Photo By: Francois Nel

By Daniel Rapaport
It’s tricky to pinpoint the exact origin of the Bryson Experiment, but your best bet would be a small gathering with reporters on Oct. 7, 2019. DeChambeau had just turned 26, he sat inside the top 10 of the World Ranking, and he’d just polished off a final-round 63 to finish tied for fourth in the Shriners Hospitals for Children Open in Las Vegas. All was fine and dandy. His figure didn’t look much different from the scribes questioning him—or, in simpler terms, he was smaller—and his calling cards were a set of single-length irons, a scientific approach to golf and a goofy hat. Bryson 1.0, so to speak.

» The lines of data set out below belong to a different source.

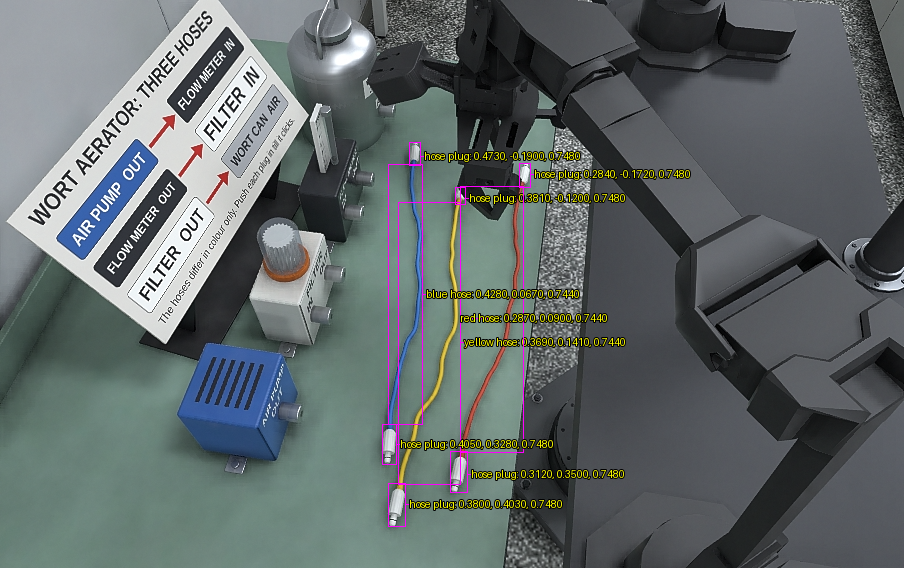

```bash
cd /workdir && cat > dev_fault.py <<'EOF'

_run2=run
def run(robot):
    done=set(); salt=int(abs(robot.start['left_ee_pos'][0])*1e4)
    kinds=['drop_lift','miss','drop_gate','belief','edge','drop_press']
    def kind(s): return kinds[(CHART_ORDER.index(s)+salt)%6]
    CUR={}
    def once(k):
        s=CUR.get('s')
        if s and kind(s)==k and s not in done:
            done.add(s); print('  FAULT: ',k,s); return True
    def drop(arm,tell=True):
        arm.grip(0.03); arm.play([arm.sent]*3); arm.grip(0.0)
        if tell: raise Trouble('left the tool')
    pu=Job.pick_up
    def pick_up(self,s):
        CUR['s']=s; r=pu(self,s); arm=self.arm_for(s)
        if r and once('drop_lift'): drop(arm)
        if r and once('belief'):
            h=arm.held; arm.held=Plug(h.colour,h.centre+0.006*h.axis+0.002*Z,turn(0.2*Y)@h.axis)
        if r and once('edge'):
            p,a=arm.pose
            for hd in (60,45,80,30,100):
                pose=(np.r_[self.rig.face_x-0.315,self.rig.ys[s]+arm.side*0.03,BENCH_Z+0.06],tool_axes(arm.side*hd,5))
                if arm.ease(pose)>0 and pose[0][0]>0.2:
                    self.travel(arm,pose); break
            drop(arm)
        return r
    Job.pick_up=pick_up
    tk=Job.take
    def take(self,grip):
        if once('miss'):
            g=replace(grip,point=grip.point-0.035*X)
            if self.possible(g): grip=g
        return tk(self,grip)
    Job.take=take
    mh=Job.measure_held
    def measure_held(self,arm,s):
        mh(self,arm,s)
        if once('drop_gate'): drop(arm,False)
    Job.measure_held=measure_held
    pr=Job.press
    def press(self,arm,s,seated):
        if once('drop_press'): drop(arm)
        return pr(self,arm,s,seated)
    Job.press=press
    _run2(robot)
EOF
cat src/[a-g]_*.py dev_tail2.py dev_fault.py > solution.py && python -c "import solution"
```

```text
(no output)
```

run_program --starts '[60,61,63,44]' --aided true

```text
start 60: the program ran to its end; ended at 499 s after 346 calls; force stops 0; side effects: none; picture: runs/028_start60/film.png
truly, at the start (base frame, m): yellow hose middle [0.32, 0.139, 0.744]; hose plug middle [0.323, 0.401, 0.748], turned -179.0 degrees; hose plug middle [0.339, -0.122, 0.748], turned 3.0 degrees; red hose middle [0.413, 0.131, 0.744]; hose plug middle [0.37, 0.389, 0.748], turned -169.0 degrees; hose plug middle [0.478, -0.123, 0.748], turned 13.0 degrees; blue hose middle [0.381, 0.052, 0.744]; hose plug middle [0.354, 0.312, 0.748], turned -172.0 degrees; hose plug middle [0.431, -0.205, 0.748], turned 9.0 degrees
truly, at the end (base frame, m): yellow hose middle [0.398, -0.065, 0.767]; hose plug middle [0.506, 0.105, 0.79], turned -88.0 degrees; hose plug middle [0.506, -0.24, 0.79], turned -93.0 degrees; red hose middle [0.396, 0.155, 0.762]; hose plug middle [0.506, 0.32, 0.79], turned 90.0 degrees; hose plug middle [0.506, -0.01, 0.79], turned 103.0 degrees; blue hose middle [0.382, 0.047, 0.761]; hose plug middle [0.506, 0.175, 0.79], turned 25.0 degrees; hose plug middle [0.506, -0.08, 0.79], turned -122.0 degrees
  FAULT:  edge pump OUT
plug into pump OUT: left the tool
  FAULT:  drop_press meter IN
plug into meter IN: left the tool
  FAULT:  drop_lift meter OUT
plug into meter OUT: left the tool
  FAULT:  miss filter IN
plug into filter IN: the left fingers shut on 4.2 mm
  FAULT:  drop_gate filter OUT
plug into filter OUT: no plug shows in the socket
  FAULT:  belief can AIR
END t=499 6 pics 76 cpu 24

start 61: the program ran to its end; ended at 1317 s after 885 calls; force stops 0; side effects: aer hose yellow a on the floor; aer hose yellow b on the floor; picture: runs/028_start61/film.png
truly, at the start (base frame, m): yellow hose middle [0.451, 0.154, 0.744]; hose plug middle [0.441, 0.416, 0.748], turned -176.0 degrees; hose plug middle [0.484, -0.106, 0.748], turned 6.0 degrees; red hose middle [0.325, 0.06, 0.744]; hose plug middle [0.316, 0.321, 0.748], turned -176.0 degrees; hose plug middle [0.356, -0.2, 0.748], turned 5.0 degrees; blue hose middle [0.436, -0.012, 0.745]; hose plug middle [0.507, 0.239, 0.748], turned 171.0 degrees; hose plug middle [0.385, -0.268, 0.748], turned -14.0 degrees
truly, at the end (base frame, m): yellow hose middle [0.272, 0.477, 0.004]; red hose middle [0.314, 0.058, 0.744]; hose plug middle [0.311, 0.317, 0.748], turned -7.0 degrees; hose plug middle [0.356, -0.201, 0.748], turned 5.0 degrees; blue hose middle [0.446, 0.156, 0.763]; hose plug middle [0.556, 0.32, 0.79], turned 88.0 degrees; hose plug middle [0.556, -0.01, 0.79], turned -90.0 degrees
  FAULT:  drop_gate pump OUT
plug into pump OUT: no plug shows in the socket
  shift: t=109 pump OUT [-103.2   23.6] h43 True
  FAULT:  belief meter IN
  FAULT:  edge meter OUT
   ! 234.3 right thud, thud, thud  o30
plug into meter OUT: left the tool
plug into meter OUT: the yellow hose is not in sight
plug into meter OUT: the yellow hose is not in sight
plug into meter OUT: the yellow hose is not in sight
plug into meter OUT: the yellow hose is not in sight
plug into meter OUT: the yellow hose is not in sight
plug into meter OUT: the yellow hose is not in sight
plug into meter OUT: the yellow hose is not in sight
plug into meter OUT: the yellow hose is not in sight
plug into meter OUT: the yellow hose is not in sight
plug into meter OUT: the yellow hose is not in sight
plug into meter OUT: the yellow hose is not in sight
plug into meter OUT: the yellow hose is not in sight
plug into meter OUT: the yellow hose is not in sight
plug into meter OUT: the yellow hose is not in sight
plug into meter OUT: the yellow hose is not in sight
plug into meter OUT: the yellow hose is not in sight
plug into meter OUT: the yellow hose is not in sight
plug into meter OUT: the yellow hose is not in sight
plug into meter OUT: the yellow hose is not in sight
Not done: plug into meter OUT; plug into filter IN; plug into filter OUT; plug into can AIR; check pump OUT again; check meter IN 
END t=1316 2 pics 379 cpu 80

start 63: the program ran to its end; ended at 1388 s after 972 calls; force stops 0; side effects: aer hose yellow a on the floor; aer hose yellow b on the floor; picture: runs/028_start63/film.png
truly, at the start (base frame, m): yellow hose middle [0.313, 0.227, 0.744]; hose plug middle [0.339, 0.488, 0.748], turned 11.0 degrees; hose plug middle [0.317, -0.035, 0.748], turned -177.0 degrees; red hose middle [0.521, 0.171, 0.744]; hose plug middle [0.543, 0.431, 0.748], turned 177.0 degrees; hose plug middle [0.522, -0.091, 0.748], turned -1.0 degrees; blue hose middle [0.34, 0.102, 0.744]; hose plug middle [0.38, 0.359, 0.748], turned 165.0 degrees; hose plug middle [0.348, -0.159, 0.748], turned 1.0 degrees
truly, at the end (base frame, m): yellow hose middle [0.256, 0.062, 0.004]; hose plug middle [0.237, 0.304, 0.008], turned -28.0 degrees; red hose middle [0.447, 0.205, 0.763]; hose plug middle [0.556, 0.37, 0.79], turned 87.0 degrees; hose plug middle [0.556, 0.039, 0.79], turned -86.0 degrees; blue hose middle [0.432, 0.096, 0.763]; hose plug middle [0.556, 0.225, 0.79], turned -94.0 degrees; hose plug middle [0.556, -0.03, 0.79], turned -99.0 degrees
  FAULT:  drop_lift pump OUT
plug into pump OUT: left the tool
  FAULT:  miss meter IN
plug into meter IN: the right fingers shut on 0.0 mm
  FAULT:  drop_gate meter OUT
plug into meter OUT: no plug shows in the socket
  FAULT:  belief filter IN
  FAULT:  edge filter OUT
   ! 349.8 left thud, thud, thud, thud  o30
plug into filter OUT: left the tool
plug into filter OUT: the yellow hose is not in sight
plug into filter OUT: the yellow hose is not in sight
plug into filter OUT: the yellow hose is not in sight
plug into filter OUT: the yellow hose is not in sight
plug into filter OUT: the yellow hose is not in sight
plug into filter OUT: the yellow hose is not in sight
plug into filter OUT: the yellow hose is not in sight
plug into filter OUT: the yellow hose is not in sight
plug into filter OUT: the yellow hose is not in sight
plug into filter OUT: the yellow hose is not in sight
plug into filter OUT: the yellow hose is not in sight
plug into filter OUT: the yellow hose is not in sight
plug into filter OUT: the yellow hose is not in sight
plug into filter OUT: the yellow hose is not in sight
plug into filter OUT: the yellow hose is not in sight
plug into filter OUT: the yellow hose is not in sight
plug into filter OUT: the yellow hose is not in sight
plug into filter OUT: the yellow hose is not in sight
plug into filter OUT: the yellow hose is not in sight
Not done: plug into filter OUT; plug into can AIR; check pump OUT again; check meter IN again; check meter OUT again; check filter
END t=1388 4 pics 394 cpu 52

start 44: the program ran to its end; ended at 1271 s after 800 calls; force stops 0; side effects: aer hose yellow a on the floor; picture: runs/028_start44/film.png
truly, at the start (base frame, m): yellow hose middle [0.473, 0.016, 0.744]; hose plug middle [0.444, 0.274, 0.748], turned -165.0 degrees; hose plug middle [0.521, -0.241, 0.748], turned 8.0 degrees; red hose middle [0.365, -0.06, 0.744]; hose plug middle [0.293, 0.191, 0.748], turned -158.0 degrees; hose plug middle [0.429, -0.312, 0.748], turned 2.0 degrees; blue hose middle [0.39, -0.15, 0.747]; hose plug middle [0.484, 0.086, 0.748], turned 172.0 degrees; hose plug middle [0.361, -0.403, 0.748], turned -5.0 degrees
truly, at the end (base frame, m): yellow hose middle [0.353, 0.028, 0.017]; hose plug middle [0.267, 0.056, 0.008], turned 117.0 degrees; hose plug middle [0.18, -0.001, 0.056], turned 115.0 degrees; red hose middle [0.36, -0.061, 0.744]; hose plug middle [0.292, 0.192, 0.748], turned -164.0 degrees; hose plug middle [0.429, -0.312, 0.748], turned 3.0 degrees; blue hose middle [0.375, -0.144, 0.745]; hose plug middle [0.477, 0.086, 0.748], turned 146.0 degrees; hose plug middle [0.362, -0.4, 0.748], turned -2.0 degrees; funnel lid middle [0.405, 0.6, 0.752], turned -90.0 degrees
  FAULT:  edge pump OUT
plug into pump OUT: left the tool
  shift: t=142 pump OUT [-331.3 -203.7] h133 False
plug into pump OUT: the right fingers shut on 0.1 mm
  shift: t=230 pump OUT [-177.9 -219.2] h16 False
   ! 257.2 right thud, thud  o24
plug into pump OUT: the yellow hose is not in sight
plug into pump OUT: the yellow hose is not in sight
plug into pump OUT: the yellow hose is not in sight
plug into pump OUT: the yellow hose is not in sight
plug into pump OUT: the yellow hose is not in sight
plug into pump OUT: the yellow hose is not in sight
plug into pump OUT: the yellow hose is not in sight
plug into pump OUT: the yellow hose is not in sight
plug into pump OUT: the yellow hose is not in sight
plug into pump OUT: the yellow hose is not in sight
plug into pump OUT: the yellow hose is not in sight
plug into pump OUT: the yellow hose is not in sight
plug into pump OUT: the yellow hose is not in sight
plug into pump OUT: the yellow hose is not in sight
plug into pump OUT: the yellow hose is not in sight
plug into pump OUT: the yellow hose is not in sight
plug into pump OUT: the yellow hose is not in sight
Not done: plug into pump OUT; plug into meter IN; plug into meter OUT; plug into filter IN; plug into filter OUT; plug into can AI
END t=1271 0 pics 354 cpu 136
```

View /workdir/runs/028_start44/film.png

That all changed, of course, with a comprehensive transformation of his body. DeChambeau teased his impending metamorphosis that Sunday in Las Vegas, which marked his last event before a six-week break.

“I’m going to come back next year and look like a different person,” he said. “You’re going to see some pretty big changes in my body, which is going to be a good thing. Going to be hitting it a lot further.”

Golf’s Great Bulk Up had begun. DeChambeau did indeed deliver on his vow; he turned up to the Abu Dhabi HSBC Championship the following January hitting the ball comical distances. Despite a missed cut that week, DeChambeau quickly calibrated his new arsenal and finished T-5 or better in his last three starts before the world changed.

The beef-up reached a new, adrenaline-addled gear during the COVID lockdown. He’d post shirtless pictures and videos of “speed sessions” in his coach’s living room. There were launch-monitor readings north of 400 yards and peculiar day-in the-life style vlogs. Golf eventually returned, and DeChambeau’s first win as broad-shouldered behemoth followed soon after at the Rocket Mortgage Classic. The host venue that week was Detroit Golf Club, a golden-age-era Donald Ross design rendered toothless by his power.

“I think there’s a lot of bunkers that are around like 290 [yards], so hopefully I’ll be able to clear those and take those out of play,” he said early that week before shooting 23 under. “So, sorry, Mr. Ross, but, you know, it is what it is.”

Two months later, he overpowered another classic layout under a much brighter spotlight. His seismic six-shot victory at Winged Foot, perhaps the most U.S. Open-ey of all U.S. Open courses, prompted earnest discussions over whether he’d irreversibly altered the DNA of elite golf.

There is, however, one frontier the Bryson Experiment has not yet encountered: links golf. Last year’s Open Championship fell victim to the pandemic, and DeChambeau has not played in the United Kingdom since 2019. Next Thursday’s first round of the Open Championship at Royal St. George’s will present our first look at a fascinating dichotomy: DeChambeau’s distinctly modern game against the sport’s ancient venues. And he will confront this very different test of golf without the man who carried his bag during each of his eight PGA Tour victories.

Bryson 1.0 played his share of links golf. He featured prominently at the 2015 Walker Cup at Royal Lytham & St Annes, going 2-0-1 to emerge as one of the Americans’ only bright spots in a 19½-16½ loss to Great Britain & Ireland.

Warren Little/R&A
Bryson DeChambeau hits a tee shot during the 2018 Open Championship at Carnoustie.

“He was, by a mile, the best player on the American team,” says John Huggan, who covered those matches for Golf Digest. “He was impressive playing links golf then. Obviously, that was a very different body, a very different game. But he certainly knows how to do it.”

He knows how, but he simply hasn’t gotten many reps, and those since Lytham have not been pretty. DeChambeau qualified for his first Open Championship in 2017 by winning his first PGA Tour event, the John Deere Classic, the week before. Perhaps reeling from an emotionally taxing week, he posted 76-77 and beat just four players at Royal Birkdale. The following year, DeChambeau opted to defend his John Deere title rather than tune up for links golf at the Scottish Open. He did make the weekend at Carnoustie, finishing 12 shots back of winner Francesco Molinari in a tie for 51st, but the performance was overshadowed by a practice-range meltdown caught on Golf Channel cameras. He came into the 2019 Open in ideal form, with a T-8 at the Travelers and a T-2 at the 3M Open in his last two starts before heading across the pond … and missing the cut by four.

His only other tournament on a links-type course came at the 2019 Presidents Cup at Royal Melbourne, which played as firm and fiery as you’ll ever see. U.S. captain Tiger Woods opted to sit DeChambeau twice during the team sessions that week, and he finished with an 0-1-1 record.